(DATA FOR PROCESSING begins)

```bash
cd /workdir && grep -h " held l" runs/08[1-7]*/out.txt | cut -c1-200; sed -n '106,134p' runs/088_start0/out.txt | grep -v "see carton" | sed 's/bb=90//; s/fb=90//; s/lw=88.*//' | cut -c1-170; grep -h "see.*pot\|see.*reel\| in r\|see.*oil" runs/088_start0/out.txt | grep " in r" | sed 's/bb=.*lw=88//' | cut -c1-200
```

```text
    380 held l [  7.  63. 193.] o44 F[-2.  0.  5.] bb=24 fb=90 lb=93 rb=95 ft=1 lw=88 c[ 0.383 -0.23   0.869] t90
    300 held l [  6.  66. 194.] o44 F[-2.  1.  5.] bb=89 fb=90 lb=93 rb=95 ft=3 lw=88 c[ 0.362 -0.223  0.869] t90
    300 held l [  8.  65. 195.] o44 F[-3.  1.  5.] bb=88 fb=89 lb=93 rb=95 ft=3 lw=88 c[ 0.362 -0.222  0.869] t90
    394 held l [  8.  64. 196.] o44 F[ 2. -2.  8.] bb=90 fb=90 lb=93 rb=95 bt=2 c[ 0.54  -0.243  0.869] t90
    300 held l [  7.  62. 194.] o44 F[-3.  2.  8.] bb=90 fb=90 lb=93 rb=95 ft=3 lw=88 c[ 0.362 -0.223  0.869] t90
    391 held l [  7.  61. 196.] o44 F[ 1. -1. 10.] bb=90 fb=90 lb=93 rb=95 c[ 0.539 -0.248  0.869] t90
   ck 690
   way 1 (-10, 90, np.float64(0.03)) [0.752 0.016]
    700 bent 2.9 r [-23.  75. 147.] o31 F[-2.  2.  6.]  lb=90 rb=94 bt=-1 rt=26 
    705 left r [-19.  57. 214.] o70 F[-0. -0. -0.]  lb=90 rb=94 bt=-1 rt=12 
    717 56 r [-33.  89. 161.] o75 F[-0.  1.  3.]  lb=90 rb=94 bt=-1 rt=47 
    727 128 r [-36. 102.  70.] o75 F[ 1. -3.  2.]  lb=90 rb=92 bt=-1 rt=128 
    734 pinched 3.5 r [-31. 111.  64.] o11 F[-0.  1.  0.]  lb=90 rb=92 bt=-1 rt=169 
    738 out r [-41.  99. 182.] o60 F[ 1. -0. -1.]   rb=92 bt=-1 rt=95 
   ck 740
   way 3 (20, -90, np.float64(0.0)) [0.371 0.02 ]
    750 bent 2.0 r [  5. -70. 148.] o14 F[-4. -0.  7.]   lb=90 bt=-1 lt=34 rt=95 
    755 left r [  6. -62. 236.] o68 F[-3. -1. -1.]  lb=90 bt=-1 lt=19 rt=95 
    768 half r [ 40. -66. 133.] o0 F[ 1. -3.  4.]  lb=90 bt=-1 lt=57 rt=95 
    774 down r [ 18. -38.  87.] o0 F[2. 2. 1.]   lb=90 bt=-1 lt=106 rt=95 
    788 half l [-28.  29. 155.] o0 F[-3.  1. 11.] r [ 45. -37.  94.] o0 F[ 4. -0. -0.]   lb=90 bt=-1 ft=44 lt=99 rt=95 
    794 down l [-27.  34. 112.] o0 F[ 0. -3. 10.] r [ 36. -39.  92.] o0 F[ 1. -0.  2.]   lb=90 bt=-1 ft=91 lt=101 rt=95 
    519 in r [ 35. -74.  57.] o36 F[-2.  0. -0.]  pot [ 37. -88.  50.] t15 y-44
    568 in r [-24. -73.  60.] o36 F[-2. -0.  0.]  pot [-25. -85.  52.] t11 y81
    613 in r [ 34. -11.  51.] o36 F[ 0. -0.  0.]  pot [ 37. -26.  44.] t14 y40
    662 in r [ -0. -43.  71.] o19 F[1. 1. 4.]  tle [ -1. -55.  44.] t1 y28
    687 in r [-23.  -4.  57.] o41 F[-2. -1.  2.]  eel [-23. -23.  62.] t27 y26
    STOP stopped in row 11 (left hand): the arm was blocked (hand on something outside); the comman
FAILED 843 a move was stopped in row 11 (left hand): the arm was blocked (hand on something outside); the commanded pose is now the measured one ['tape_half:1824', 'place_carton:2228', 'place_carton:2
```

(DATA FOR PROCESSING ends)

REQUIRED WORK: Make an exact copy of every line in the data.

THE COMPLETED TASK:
```bash
cd /workdir && grep -h " held l" runs/08[1-7]*/out.txt | cut -c1-200; sed -n '106,134p' runs/088_start0/out.txt | grep -v "see carton" | sed 's/bb=90//; s/fb=90//; s/lw=88.*//' | cut -c1-170; grep -h "see.*pot\|see.*reel\| in r\|see.*oil" runs/088_start0/out.txt | grep " in r" | sed 's/bb=.*lw=88//' | cut -c1-200
```

```text
    380 held l [  7.  63. 193.] o44 F[-2.  0.  5.] bb=24 fb=90 lb=93 rb=95 ft=1 lw=88 c[ 0.383 -0.23   0.869] t90
    300 held l [  6.  66. 194.] o44 F[-2.  1.  5.] bb=89 fb=90 lb=93 rb=95 ft=3 lw=88 c[ 0.362 -0.223  0.869] t90
    300 held l [  8.  65. 195.] o44 F[-3.  1.  5.] bb=88 fb=89 lb=93 rb=95 ft=3 lw=88 c[ 0.362 -0.222  0.869] t90
    394 held l [  8.  64. 196.] o44 F[ 2. -2.  8.] bb=90 fb=90 lb=93 rb=95 bt=2 c[ 0.54  -0.243  0.869] t90
    300 held l [  7.  62. 194.] o44 F[-3.  2.  8.] bb=90 fb=90 lb=93 rb=95 ft=3 lw=88 c[ 0.362 -0.223  0.869] t90
    391 held l [  7.  61. 196.] o44 F[ 1. -1. 10.] bb=90 fb=90 lb=93 rb=95 c[ 0.539 -0.248  0.869] t90
   ck 690
   way 1 (-10, 90, np.float64(0.03)) [0.752 0.016]
    700 bent 2.9 r [-23.  75. 147.] o31 F[-2.  2.  6.]  lb=90 rb=94 bt=-1 rt=26 
    705 left r [-19.  57. 214.] o70 F[-0. -0. -0.]  lb=90 rb=94 bt=-1 rt=12 
    717 56 r [-33.  89. 161.] o75 F[-0.  1.  3.]  lb=90 rb=94 bt=-1 rt=47 
    727 128 r [-36. 102.  70.] o75 F[ 1. -3.  2.]  lb=90 rb=92 bt=-1 rt=128 
    734 pinched 3.5 r [-31. 111.  64.] o11 F[-0.  1.  0.]  lb=90 rb=92 bt=-1 rt=169 
    738 out r [-41.  99. 182.] o60 F[ 1. -0. -1.]   rb=92 bt=-1 rt=95 
   ck 740
   way 3 (20, -90, np.float64(0.0)) [0.371 0.02 ]
    750 bent 2.0 r [  5. -70. 148.] o14 F[-4. -0.  7.]   lb=90 bt=-1 lt=34 rt=95 
    755 left r [  6. -62. 236.] o68 F[-3. -1. -1.]  lb=90 bt=-1 lt=19 rt=95 
    768 half r [ 40. -66. 133.] o0 F[ 1. -3.  4.]  lb=90 bt=-1 lt=57 rt=95 
    774 down r [ 18. -38.  87.] o0 F[2. 2. 1.]   lb=90 bt=-1 lt=106 rt=95 
    788 half l [-28.  29. 155.] o0 F[-3.  1. 11.] r [ 45. -37.  94.] o0 F[ 4. -0. -0.]   lb=90 bt=-1 ft=44 lt=99 rt=95 
    794 down l [-27.  34. 112.] o0 F[ 0. -3. 10.] r [ 36. -39.  92.] o0 F[ 1. -0.  2.]   lb=90 bt=-1 ft=91 lt=101 rt=95 
    519 in r [ 35. -74.  57.] o36 F[-2.  0. -0.]  pot [ 37. -88.  50.] t15 y-44
    568 in r [-24. -73.  60.] o36 F[-2. -0.  0.]  pot [-25. -85.  52.] t11 y81
    613 in r [ 34. -11.  51.] o36 F[ 0. -0.  0.]  pot [ 37. -26.  44.] t14 y40
    662 in r [ -0. -43.  71.] o19 F[1. 1. 4.]  tle [ -1. -55.  44.] t1 y28
    687 in r [-23.  -4.  57.] o41 F[-2. -1.  2.]  eel [-23. -23.  62.] t27 y26
    STOP stopped in row 11 (left hand): the arm was blocked (hand on something outside); the comman
FAILED 843 a move was stopped in row 11 (left hand): the arm was blocked (hand on something outside); the commanded pose is now the measured one ['tape_half:1824', 'place_carton:2228', 'place_carton:2
```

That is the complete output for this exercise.